15 janvier 2010

Haïti : Hauke Hoops, coordinateur des urgences de CARE, arrivé à Port-au-Prince. Il témoigne.

© Reuters/Reuters TV

15/01/10 – 9h00 (heure de Port-au-Prince)

C'est l'une des plus grandes catastrophes que j'ai jamais vues, et un défi logistique énorme. Tout doit arriver par avion ou par bateau, mais le port est détruit. L'aéroport est débordé, surpeuplé de vols.

La sécurité est une préoccupation majeure. La prison s'est effondrée, et il ya 5 000 détenus en cavale. Il règne un climat de peur générale. La tension monte. Nous avons besoin de procéder aux distributions aussi rapidement que possible, mais la sécurité rend la distribution difficile. Les gens ont été privés de nourriture pendant deux jours, et ils commencent à être désespérés. Dans une telle situation, les gens feraient n'importe quoi pour obtenir de la nourriture et de l'eau pour leurs familles.

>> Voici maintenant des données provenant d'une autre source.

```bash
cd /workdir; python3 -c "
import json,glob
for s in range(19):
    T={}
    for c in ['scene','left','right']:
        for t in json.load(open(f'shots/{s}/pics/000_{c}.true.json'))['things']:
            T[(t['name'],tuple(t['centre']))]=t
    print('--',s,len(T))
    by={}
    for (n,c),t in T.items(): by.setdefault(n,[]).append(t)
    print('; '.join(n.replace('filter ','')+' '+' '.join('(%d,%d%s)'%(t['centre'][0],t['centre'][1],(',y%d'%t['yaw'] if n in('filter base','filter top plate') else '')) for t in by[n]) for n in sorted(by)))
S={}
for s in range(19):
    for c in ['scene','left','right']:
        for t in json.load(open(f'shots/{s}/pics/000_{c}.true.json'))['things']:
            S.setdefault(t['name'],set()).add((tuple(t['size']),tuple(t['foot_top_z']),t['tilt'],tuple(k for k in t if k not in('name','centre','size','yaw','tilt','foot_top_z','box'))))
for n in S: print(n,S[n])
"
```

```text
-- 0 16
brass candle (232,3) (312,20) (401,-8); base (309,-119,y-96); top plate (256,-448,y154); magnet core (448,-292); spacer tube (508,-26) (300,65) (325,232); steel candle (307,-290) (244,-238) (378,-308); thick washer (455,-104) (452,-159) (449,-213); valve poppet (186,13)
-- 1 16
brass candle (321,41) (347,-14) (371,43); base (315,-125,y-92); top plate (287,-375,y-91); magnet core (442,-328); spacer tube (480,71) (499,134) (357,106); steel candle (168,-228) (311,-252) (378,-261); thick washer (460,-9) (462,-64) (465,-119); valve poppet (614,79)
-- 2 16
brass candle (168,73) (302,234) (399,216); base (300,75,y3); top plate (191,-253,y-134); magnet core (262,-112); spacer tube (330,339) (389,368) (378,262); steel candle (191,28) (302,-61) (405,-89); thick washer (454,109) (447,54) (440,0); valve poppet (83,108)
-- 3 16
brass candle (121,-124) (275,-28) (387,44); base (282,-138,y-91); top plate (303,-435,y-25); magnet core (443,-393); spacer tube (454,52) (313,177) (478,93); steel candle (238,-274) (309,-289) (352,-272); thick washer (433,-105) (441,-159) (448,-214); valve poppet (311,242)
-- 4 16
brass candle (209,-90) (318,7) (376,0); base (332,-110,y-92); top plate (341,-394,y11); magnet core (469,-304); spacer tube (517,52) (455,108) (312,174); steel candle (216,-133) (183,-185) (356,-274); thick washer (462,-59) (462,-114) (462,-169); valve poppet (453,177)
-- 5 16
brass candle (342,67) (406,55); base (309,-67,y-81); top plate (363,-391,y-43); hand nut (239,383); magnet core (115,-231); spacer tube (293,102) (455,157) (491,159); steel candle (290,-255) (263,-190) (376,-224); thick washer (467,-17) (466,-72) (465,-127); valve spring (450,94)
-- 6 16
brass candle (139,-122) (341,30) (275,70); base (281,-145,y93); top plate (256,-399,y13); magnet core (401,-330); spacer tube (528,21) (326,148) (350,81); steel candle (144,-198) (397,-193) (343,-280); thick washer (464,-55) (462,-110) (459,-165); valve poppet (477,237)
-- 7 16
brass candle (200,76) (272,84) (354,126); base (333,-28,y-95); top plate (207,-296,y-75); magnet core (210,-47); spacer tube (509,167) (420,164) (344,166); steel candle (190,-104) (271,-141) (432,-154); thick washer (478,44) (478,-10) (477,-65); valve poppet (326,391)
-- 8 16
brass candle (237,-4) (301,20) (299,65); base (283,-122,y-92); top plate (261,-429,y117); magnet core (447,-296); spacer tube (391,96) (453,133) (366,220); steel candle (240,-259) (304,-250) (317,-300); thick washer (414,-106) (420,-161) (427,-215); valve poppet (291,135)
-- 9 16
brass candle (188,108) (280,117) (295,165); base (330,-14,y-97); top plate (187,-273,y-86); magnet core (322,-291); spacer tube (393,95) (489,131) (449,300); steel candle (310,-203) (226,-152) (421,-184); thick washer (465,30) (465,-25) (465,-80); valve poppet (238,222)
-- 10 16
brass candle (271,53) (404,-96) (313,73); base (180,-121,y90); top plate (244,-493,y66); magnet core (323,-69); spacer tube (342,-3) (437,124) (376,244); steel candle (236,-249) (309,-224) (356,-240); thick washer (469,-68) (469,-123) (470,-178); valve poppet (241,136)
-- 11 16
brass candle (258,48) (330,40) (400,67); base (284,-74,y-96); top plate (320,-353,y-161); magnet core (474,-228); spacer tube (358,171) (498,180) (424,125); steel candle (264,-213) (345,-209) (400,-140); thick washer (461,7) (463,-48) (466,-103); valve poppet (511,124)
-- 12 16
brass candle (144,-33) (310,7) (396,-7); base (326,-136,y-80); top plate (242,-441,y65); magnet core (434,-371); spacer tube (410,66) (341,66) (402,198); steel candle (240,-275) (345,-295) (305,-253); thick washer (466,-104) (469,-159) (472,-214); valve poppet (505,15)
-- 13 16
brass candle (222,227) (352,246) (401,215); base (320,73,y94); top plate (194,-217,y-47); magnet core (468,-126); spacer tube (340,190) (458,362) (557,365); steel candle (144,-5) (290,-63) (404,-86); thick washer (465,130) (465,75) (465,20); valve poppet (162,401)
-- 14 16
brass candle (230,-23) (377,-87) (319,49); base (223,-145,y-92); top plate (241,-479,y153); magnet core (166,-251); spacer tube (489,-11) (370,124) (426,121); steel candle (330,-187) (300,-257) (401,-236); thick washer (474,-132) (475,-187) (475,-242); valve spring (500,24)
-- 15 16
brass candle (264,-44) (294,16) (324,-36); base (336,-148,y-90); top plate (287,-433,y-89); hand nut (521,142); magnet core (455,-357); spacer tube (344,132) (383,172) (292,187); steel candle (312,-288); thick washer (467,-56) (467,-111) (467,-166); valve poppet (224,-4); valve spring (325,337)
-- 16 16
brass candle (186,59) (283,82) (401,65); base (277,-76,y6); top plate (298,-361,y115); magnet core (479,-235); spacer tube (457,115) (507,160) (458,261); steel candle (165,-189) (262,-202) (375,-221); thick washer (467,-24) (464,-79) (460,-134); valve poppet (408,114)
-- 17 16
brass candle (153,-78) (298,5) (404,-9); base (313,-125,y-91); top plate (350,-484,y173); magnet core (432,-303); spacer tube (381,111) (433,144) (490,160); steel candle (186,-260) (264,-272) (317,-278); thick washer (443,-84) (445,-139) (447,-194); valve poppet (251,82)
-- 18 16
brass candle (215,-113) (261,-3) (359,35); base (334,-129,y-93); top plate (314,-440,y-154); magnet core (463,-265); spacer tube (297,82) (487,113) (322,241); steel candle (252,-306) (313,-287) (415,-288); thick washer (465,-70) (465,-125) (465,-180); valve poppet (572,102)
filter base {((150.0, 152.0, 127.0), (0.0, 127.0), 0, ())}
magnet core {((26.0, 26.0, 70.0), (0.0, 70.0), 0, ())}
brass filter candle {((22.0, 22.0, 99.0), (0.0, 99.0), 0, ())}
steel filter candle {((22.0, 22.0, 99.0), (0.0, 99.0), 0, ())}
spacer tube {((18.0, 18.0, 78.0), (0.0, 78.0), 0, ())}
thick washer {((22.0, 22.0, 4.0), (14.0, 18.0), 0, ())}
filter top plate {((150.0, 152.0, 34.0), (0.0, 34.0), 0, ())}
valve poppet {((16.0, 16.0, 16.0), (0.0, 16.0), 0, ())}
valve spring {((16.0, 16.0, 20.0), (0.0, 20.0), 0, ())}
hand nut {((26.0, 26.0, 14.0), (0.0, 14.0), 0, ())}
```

CARE a 133 personnes qui travaillent déjà en Haïti, mais notre personnel à Port-au-Prince a tout perdu - leurs maisons, leurs familles, tout. Ils sont totalement traumatisés. Ils essaient d'aider, mais nous devons faire appel à du personnel supplémentaire à travers tout le pays et aux équipes internationales. Nous avons déjà fait face à pareille situation auparavant. Lorsque les équipes ont perdu des membres de sa famille, ils tentent de contrôler leurs propres émotions, prendre soin de leur famille, et dans le même temps, répondre à une catastrophe de grande ampleur. Vous pouvez imaginer à quel point c'est difficile, si vous avez perdu vos enfants, mais il y a tellement de travail à faire et chacun a besoin d'aide. C'est un cauchemar.

Beaucoup de gens sont à pied d’œuvre, tirant les personnes des décombres à mains nues ou avec des pelles. Mais ce n'est pas suffisant. Il y a des corps dans la rue, des cadavres partout. Les gens se promènent parmi les corps, comme si ils dormaient. C'est effrayant. Il y a des cadavres alignés en rangs. Notre priorité est maintenant de s’occuper des corps. Nous craignons une épidémie de maladies en raison des blessures ouvertes, et aussi au manque d'assainissement. Il y a des ordures partout.

Les gens ont besoin d'eau potable. Le système d'eau n'a pas été complètement détruit. Les tuyaux ont été cassés dans le séisme, mais il  y a un peu d'eau qui en sorte. Les gens font la queue dans les zones où l'eau s'échappe. Il y a un donc un certain accès mais ce n'est pas de l'eau potable, les canalisations ayant été contaminées. CARE dispose d’une cargaison de tablettes de purification de l'eau qui est arrivée la nuit dernière, et nous devons les distribuer au plus vite. De toutes les façons, il nous faudra un stock bien plus conséquent.

L’électricité est encore produite, mais ils ne peuvent pas la relancer car les lignes électriques sont en panne. Il y a des fils électriques partout dans les rues, et les gens marchant dessus. Et s’ils relancent l’électricité, les gens risqueraient de se blesser ou de s’électrocuter.

Il y a également un problème d'accès. Nous ne pouvons pas atteindre toutes les zones par la route. Il est difficile d'obtenir des camions, ils n’ont pas de carburant parce que les stations d'essence sont vides. En réalité, n'y a rien de disponible ici.

Un nombre incalculable de personnes sont dans le besoin, mais ma crainte est de savoir comment nous allons pouvoir tous les aider. Nous devons agir vite, nous organiser avec les autres organisations humanitaires et le gouvernement. Les gens sont désespérés : ils réclament de l’aide, de la nourriture et de l'eau.